Though more than 200 women kill their children in the United States each year, very few women enter the capital murder system, and fewer still are ever actually executed, according to the Death Penalty Information Center.
In 1990, Ana Marie Cardona (Florida), then 39, beat her 3-year-old son to death with a baseball bat after having tortured him for most of his life. Prosecutors said Cardona blamed the boy for her ending up penniless after squandering an estate left to her by her murdered drug-dealing boyfriend.
In 1992, Robin Lee Row (Indiana), then 35, turned off a smoke alarm and set fire to her home, killing her husband, her son, 10, and her daughter, 8, to try to get life insurance benefits.
In 1994, Dora Luz Buenrostro (California), then 34, stabbed her two daughters, 4 and 9, and her son, 8, to death. She planned the killings to hurt her husband and then tried to frame him, prosecutors said.
In 1996, Darlie Lynn Routier (Texas), then 26, was believed to have fatally stabbed her sons, 7 and 5, though she was only tried and convicted in the death of the 5-year-old. She had a stab wound to her neck that prosecutors say was self-inflicted.
In 1997, after a day of drinking and taking drugs and an argument with her boyfriend, Susan Eubanks (California), then 33, shot and killed her sons, ages 4, 6, 7 and 14, before shooting herself in the stomach.
In 1998, Michelle Sue Tharp (California), then 29, starved her 7-year-old daughter to death and then dumped the child's body and reported her missing.
In 1998, Sandi Dawn Nieves (California), then 34, killed her four daughters, ages 5, 7, 11, and 12, by setting fire to their home as revenge against her two ex-husbands and an ex-boyfriend.
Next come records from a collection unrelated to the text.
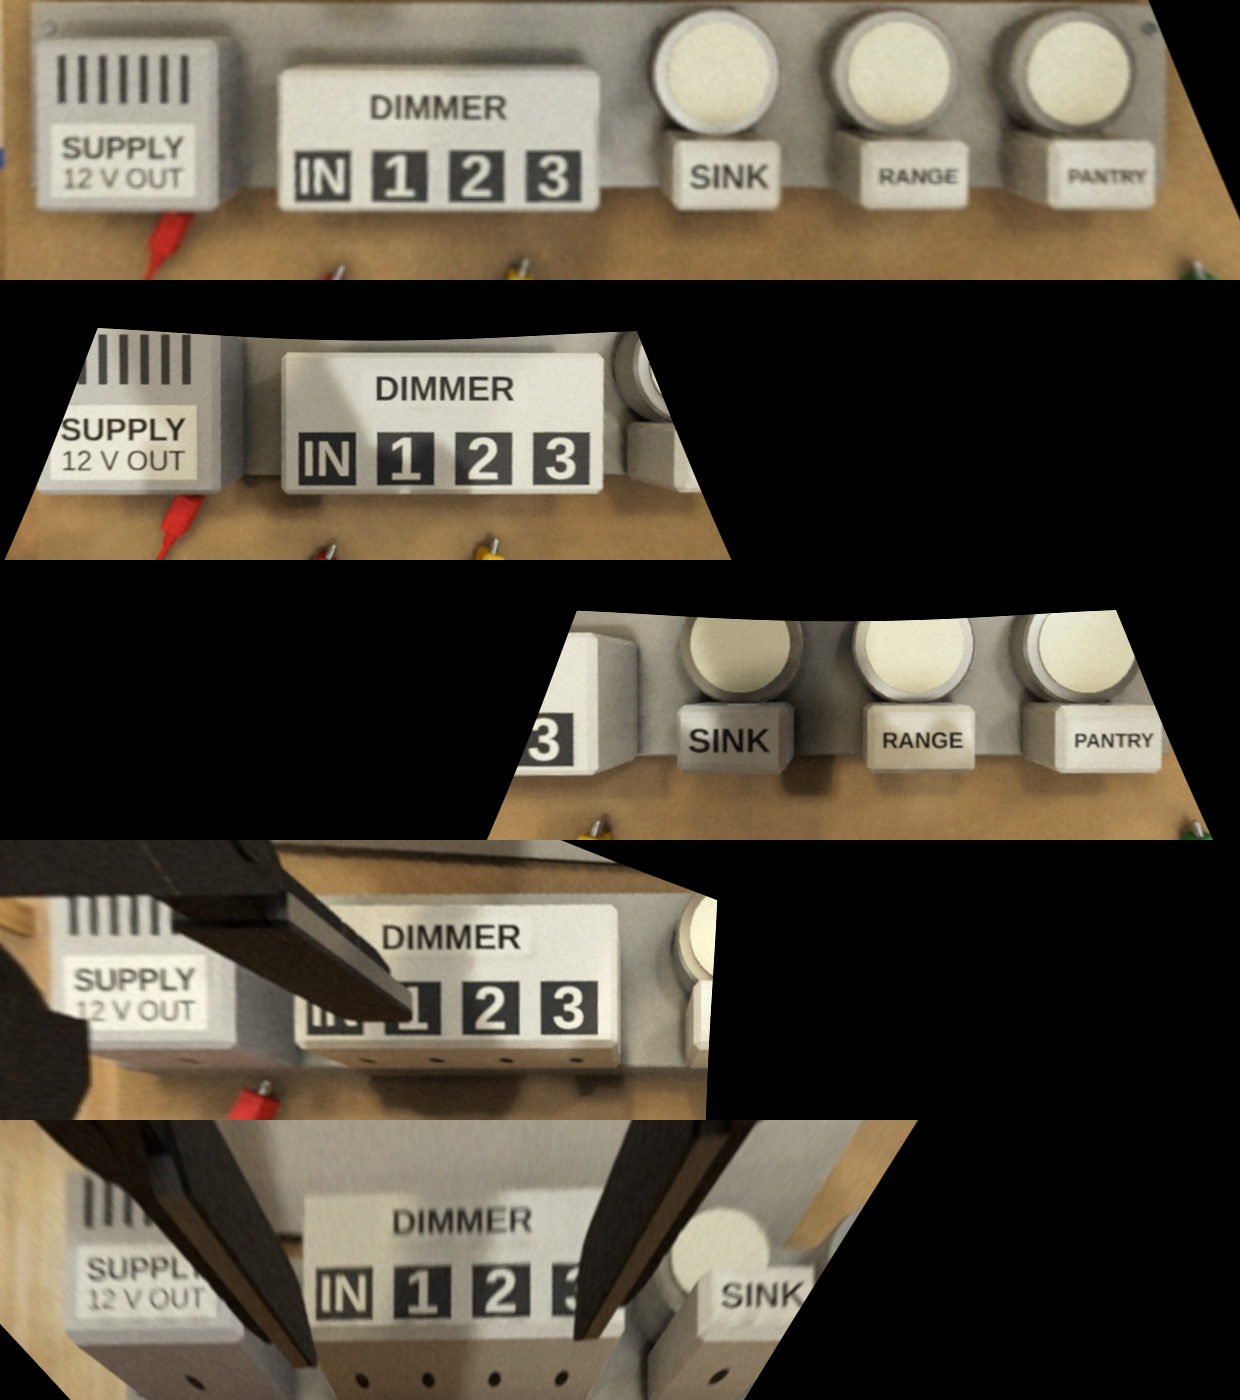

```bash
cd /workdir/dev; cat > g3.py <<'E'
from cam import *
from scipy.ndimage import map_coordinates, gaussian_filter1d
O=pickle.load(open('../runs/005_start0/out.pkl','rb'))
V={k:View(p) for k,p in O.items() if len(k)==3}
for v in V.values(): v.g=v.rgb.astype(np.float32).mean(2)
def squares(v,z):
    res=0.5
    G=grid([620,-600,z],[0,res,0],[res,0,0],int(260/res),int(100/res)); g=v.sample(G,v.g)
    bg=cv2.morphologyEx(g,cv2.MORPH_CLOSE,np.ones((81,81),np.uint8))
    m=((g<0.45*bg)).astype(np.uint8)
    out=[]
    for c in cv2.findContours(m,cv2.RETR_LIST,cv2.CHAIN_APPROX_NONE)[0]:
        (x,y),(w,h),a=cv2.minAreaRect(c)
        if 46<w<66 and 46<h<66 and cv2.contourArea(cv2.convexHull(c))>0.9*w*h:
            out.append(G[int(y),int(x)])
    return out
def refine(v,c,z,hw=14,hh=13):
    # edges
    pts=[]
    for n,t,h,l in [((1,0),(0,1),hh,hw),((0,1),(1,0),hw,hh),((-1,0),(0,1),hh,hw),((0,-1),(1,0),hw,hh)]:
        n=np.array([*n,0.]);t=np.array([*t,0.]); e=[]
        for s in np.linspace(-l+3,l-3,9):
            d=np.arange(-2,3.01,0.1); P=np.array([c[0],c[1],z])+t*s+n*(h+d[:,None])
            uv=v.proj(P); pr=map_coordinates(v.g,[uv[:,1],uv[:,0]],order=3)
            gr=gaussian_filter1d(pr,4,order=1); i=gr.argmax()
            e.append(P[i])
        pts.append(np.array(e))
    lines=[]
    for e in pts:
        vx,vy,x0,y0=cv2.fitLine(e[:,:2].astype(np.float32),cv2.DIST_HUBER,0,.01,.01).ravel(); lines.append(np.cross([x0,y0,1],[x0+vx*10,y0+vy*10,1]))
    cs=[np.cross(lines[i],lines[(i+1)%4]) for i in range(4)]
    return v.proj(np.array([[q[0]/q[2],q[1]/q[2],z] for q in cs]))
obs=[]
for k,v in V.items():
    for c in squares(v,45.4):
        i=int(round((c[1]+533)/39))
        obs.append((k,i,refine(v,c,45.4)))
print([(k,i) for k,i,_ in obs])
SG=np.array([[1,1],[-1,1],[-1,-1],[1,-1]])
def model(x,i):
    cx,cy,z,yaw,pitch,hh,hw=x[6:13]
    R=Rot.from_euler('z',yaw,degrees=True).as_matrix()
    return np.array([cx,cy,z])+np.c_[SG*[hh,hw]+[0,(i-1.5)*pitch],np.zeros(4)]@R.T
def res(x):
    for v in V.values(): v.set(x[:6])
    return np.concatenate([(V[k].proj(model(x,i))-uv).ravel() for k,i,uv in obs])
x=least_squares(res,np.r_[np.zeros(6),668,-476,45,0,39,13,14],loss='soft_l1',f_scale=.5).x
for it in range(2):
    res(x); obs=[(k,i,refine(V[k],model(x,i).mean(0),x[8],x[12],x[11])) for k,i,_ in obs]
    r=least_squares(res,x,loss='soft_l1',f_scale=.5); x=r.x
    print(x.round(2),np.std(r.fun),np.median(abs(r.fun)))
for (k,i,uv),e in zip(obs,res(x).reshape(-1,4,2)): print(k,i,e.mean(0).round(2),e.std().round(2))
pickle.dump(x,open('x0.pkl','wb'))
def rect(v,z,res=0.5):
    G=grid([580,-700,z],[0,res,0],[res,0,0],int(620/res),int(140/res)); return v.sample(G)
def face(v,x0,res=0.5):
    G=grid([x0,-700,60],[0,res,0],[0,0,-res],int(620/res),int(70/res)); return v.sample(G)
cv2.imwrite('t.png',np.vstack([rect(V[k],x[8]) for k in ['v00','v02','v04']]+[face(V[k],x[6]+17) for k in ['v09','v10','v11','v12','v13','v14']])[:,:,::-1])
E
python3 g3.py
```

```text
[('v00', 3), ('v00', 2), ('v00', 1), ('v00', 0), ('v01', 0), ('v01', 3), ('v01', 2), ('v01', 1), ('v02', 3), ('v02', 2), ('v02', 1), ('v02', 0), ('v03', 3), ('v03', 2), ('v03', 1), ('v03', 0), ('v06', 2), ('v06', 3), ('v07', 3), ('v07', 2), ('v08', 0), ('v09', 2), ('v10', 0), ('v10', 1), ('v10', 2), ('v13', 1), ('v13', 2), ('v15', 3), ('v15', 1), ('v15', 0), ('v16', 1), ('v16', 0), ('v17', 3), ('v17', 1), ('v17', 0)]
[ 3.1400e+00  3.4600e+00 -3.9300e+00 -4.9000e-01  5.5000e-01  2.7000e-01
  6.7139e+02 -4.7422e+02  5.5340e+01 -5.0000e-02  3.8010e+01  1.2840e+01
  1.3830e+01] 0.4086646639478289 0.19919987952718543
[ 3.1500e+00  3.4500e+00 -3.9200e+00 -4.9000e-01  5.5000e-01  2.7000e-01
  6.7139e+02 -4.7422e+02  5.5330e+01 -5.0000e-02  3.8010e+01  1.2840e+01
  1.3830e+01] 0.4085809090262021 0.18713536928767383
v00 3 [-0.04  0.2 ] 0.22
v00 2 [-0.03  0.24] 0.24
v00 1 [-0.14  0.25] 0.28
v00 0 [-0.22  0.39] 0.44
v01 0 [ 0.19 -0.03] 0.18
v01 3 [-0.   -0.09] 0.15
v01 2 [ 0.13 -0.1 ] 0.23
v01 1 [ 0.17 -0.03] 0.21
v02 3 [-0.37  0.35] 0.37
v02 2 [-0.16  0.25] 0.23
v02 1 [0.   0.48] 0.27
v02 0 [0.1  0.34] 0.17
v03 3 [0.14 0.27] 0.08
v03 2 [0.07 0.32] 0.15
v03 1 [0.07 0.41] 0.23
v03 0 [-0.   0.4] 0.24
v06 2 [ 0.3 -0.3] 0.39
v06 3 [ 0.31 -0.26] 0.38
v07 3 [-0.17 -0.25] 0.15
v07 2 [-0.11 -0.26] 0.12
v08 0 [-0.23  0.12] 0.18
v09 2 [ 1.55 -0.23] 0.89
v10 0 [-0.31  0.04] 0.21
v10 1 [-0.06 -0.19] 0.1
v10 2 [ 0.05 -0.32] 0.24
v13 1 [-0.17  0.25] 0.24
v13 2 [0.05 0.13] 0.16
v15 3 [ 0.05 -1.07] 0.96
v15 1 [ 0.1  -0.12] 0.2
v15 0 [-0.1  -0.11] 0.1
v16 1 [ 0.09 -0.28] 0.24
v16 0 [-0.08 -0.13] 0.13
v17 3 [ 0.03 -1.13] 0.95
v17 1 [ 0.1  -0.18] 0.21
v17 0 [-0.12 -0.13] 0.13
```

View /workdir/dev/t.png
A son from her first marriage survived and testified against her.
In 1999, Patricia Blackmon (Alabama), then 29, beat her 28-month old adopted daughter Dominiqua to death, leaving her with multiple skull fractures, broken bones and a foot imprint on her chest.
In 1999, after a fight with her husband, Caro Socorro (California), then 42, shot her sons, 11, 8 and 5, while they slept in their $1-millon Santa Rosa Valley home. A fourth infant son was unharmed. Socorro shot herself in the head but survived
In 2004, Tierra Capri Gobble (Alabama), then 21, beat her 4-month-old son to death because he wouldn't stop crying. The baby had been put in protective custody and Gobble was not supposed to see him.
In 2007, Christie Michelle Scott (Alabama), 30, set fire to the bedroom of her 6-year-old autistic son, the day after taking out a $100,000 life insurance policy on him
In 2007, Manling Tsang Williams (California), then 28, smothered her sons, 3 and 7, with a pillow and slashed her husband with a sword 97 times. Prosecutors said Williams wanted to start a new relationship without the hindrances of having a family.
In 2007, Melissa Elizabeth Lucio (Texas), then 38, beat and tortured her 2-year-old daughter for months before the toddler died from brain damage in a final violent assault. Lucio said her daughter was injured in a fall down stairs, but ER doctors found bite marks on the toddler's back, a previously broken arm and hair that had been pulled out by the roots.
In 2009, Angela Darlene McAnulty (Oregon), then 41, tortured, starved and beat her 15-year-old daughter to death.
Women account for 1 in 10 murder arrests, but only about 2 percent of the inmates on death row are women, according to the Death Penalty Information Center.
Few women have been executed for killing their children in the modern death penalty era.
Rhonda Bell Martin (Alabama), confessed when she was 40 to having poisoned three of her children, her mother and two of her husbands. Her fifth husband survived poisoning, but was left paraplegic. She was executed in 1957.
Christina Riggs (Arkansas) killed her two children in 1998 before trying to kill herself. She was executed in in 2000.
Frances Newton, 40, killed her children, 22 months and 7, and her husband for insurance money. She was executed in Texas in 2005.